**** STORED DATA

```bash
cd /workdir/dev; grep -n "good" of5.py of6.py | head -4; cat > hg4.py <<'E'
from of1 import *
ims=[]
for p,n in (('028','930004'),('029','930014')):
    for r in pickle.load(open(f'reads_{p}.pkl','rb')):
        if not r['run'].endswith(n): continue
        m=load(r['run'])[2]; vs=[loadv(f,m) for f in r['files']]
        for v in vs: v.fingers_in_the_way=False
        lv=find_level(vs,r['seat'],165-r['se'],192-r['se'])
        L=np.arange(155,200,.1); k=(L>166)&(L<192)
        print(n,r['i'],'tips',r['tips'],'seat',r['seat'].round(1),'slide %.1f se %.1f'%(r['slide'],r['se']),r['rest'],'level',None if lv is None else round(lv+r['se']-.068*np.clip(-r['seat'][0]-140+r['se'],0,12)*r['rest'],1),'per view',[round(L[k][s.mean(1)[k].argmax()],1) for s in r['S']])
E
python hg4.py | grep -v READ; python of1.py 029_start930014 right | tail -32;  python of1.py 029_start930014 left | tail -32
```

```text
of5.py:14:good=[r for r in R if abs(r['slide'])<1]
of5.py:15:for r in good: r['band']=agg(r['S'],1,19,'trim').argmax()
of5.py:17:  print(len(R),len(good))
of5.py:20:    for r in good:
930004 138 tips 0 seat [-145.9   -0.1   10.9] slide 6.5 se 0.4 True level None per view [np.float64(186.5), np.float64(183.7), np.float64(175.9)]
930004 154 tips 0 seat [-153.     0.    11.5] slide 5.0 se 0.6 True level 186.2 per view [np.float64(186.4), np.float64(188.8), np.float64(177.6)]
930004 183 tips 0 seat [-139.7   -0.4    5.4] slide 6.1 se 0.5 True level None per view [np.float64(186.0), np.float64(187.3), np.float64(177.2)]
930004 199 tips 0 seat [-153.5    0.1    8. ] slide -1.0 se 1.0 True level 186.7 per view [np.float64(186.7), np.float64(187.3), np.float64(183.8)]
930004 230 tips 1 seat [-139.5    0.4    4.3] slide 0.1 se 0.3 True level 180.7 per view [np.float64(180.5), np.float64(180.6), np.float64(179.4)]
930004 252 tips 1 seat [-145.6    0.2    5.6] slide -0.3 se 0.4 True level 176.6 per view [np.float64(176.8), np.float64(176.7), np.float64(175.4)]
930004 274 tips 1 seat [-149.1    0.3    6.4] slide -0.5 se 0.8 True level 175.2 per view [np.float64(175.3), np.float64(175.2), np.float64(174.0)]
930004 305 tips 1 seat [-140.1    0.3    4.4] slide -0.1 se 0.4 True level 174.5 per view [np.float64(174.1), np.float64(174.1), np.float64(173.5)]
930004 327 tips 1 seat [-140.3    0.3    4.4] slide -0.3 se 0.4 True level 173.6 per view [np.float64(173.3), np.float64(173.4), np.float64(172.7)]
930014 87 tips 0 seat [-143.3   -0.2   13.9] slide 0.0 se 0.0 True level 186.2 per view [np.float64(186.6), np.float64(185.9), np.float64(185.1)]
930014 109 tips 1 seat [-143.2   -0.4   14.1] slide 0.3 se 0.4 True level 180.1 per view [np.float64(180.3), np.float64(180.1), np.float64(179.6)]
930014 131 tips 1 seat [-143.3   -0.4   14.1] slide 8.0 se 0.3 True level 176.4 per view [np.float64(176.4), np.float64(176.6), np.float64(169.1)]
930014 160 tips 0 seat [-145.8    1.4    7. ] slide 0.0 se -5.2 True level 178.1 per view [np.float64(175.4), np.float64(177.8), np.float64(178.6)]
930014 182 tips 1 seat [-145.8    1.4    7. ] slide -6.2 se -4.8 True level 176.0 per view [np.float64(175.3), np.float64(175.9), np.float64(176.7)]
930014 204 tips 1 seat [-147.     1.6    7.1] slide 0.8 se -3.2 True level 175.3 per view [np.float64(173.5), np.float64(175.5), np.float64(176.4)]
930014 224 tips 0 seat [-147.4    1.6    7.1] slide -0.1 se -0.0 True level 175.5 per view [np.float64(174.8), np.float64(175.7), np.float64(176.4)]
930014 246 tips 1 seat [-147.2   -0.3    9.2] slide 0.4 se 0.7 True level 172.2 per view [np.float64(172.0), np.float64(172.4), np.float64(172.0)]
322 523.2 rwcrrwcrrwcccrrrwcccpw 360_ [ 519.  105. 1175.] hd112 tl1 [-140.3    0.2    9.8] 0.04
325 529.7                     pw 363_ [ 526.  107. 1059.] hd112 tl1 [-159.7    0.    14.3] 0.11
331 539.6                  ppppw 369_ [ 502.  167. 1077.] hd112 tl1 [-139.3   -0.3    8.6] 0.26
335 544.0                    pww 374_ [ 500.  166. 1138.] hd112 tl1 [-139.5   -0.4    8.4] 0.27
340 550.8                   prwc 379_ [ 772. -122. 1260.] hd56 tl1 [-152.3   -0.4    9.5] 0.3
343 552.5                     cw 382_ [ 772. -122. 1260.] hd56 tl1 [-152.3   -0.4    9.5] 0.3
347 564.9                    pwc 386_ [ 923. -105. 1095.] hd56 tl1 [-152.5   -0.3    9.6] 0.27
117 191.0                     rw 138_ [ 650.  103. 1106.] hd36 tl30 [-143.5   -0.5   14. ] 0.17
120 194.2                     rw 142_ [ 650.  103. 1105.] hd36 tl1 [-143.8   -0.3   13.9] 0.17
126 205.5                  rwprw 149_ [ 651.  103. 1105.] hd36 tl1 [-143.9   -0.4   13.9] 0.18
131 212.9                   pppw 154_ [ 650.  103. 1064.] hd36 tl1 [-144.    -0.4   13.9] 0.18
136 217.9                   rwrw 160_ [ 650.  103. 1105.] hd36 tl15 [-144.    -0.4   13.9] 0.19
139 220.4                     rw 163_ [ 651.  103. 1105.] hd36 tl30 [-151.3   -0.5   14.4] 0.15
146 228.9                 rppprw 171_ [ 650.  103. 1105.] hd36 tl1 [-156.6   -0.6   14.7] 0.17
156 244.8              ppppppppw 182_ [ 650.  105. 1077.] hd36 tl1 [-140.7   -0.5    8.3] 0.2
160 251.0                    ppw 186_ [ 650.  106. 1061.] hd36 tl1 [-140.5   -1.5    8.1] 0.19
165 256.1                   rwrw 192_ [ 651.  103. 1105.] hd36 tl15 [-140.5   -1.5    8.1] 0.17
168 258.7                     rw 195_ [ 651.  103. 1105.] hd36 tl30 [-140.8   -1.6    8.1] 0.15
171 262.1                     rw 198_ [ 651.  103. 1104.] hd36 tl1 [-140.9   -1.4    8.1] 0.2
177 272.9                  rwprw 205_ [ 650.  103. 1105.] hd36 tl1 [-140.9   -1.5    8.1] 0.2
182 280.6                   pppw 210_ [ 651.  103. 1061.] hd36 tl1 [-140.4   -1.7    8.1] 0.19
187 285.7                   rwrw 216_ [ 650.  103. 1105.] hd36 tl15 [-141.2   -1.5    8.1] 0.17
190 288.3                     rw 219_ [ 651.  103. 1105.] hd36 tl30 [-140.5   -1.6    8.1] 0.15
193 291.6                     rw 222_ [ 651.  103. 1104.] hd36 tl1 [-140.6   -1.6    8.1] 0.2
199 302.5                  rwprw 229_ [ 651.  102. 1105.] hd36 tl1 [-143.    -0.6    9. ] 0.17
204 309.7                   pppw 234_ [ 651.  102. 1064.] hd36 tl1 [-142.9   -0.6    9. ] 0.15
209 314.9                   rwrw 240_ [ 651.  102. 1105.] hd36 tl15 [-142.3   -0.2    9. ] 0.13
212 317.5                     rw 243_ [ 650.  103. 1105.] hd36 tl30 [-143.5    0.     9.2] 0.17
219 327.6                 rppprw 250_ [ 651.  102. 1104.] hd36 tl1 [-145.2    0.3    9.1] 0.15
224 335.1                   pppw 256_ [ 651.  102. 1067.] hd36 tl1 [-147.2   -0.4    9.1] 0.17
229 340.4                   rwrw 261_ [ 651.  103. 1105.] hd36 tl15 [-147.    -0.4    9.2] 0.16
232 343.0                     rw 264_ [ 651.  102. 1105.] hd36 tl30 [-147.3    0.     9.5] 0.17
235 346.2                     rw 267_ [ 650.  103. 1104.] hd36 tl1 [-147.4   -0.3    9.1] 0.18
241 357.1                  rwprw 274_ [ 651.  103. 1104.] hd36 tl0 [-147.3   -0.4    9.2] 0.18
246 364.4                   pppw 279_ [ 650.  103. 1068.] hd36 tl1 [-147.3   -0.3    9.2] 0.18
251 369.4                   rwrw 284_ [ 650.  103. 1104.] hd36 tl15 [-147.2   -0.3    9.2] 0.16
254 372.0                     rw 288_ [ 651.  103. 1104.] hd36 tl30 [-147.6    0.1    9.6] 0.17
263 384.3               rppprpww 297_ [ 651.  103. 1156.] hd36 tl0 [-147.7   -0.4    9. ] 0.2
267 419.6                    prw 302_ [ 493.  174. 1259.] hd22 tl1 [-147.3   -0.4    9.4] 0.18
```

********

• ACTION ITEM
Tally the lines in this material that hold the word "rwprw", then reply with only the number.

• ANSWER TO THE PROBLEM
4